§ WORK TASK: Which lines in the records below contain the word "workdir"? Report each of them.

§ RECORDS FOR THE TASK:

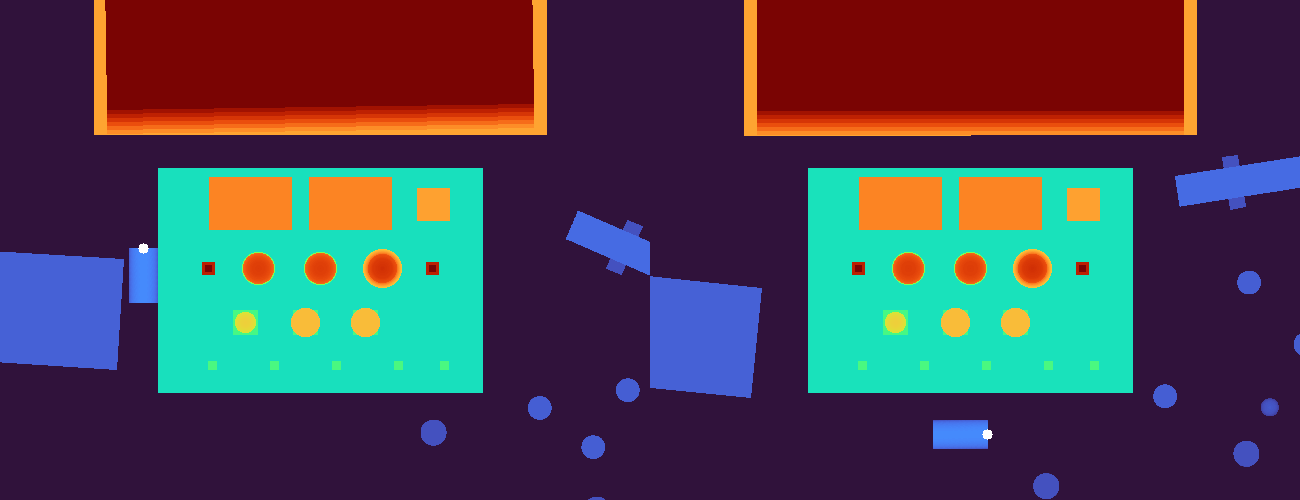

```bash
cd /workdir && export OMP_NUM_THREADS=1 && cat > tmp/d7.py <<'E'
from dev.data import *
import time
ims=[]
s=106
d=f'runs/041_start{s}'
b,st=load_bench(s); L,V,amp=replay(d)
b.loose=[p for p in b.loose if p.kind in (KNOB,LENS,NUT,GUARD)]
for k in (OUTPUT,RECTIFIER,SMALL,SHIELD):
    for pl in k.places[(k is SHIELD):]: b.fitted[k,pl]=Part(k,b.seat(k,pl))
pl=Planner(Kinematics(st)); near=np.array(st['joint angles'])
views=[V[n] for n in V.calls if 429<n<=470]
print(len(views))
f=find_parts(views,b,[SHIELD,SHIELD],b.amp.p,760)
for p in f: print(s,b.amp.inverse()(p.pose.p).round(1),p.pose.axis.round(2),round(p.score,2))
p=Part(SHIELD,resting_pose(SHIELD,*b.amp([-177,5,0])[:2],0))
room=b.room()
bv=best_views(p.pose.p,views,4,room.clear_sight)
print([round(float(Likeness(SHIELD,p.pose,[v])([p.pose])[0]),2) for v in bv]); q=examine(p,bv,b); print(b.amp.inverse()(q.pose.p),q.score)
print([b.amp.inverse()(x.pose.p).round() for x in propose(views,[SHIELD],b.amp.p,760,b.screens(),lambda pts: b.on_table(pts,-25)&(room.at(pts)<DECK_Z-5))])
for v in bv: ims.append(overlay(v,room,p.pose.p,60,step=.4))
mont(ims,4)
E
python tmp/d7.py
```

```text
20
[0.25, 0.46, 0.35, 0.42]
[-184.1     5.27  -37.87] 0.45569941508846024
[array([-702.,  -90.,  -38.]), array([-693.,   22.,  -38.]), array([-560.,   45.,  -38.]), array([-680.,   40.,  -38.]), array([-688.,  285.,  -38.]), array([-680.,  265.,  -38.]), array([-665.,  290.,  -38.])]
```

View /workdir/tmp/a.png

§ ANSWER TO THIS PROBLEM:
cd /workdir && export OMP_NUM_THREADS=1 && cat > tmp/d7.py <<'E'
View /workdir/tmp/a.png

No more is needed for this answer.